St. Petersburg, laissez-nous entrer!
In my mind’s eye, St Petersburg has always been shaded with fog:
both an imminent doom- Raskolnikov fog and the lighter fog that masks something passionately desirable, something mysteriously inaccessible. Desire
tinged with prejudice: what if St. Petersburg competes for my heart; what if it
inches Moscow, my Moscow, to second place?
I’ve been in Russia, to so many of its cities and villages,
bathed in Baikal, yet never made it to the capital built on swamps. Monday evening,
(June 12th) we stayed up all night long, packing our hiking
bags(again) and scrubbing the kitchens. Our train for St. Petersburg left at
3:33 am.
Anyway, when we got to the train, our train compartment
monitor was horrified. “But how can this be? I already have someone in your
bunk!” She was stressed until she looked
at the date.
We weren’t going to St. Petersburg that night. Our tickets
were for Tuesday morning.
Masha, our organized Masha, Masha-Masha…had gifted us with
another day in Moscow.
Then we sprinted over to the Moscow Operetta Theatre. Since
we were getting “acquaintance tickets,” I had to inch over to the administrator’s
office, say a secret last name (Shvedov) and get my five 200 ruble (3.5$)
tickets.
That evening Jane Eyre was playing. Or, should I say DJEYN EYRR (to get the full experience, switch on heavy Russian accent, and viciously roll your rrrs).

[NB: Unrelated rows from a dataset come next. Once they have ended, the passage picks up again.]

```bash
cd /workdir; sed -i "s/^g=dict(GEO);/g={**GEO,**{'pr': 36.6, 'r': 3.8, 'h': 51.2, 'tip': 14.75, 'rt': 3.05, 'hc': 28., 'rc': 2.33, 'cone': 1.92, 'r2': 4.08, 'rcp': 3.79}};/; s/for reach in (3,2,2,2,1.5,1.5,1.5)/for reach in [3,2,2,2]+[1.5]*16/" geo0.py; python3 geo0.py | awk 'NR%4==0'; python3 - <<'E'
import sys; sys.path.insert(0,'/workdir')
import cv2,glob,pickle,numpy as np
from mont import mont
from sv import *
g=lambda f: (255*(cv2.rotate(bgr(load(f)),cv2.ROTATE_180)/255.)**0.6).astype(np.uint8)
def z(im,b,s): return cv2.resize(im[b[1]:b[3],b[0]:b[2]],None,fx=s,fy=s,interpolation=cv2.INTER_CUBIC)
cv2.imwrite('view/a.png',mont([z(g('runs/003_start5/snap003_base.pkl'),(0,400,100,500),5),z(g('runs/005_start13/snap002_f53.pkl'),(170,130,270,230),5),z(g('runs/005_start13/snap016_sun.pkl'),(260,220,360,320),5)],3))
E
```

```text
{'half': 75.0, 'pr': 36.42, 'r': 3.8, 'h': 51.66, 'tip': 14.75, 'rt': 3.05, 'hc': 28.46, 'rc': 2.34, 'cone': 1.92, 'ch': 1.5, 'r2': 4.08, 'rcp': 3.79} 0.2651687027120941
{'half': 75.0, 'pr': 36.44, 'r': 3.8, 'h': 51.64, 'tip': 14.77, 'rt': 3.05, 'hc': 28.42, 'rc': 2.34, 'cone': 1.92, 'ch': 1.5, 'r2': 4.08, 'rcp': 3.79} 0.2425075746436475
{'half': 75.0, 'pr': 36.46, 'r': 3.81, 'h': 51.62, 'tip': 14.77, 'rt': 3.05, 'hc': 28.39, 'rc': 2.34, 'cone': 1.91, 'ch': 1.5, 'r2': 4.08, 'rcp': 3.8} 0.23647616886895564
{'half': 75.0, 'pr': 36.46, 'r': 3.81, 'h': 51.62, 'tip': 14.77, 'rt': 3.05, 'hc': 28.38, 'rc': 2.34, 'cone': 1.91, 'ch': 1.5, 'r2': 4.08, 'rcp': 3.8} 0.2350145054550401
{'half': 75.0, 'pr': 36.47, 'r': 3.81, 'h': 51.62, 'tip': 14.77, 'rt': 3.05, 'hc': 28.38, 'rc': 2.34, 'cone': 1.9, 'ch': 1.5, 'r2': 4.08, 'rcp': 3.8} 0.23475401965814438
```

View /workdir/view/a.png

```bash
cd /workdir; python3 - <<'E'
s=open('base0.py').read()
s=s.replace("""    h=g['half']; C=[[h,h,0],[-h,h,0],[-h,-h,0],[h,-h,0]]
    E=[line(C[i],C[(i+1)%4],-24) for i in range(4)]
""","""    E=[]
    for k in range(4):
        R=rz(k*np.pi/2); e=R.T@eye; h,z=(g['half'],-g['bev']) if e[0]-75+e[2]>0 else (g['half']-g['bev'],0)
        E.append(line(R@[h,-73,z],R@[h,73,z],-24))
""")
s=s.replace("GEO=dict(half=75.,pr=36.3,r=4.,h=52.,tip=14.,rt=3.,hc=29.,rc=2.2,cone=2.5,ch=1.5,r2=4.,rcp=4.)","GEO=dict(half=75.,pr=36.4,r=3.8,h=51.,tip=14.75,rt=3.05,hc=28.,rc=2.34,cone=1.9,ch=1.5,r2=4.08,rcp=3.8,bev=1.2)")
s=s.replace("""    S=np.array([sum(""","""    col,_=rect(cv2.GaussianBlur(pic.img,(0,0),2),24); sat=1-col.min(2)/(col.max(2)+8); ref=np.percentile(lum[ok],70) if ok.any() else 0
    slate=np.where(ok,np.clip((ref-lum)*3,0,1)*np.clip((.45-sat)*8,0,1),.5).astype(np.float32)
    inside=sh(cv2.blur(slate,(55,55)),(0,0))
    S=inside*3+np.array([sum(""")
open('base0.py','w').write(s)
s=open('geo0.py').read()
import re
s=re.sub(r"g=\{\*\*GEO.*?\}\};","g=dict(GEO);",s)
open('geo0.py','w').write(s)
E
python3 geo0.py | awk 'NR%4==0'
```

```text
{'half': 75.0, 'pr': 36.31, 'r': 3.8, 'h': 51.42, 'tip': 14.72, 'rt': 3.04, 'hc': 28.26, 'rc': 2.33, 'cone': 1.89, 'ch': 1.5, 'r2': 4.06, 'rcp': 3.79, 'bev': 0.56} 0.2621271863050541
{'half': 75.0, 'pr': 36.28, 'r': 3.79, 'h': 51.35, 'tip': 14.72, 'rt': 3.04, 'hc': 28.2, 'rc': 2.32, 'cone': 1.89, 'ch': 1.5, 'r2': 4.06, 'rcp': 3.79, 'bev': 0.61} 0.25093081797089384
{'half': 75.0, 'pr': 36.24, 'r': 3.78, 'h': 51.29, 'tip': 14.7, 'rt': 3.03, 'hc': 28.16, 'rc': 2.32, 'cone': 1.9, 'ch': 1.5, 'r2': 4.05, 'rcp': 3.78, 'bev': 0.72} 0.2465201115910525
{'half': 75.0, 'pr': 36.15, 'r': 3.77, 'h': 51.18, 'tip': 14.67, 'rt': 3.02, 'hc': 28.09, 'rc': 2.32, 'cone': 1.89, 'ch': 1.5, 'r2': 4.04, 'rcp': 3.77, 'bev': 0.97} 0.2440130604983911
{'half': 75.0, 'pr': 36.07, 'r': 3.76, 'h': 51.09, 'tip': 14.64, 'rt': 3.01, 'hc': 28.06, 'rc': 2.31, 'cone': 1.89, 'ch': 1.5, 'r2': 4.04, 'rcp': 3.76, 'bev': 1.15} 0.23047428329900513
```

Jane Eyre sang like her heart—and all our hearts—would deflate if a single note
dropped, unwanted, to the floor. Rochester’s proud, high posture shriveled at
moments of sudden vulnerability. Bertha Mason danced like a white crumpled
flame. The end, however, did not live up to the rest of the production:
Rochester walked out, beautiful, powerful; his crippled leg and sightless eyes
disappeared, and that cheapened the story to Hollywood. So we decided to
disregard the end.
But before that, we had 10 hours on the train. Ten hours of nothing but deep sleep full of train lurches and squeals, chatting, hysterical laughing, maybe drinking tea and
reading. There's nowhere
to go, nothing to do, as little
wooden villages and birch
forests slide by.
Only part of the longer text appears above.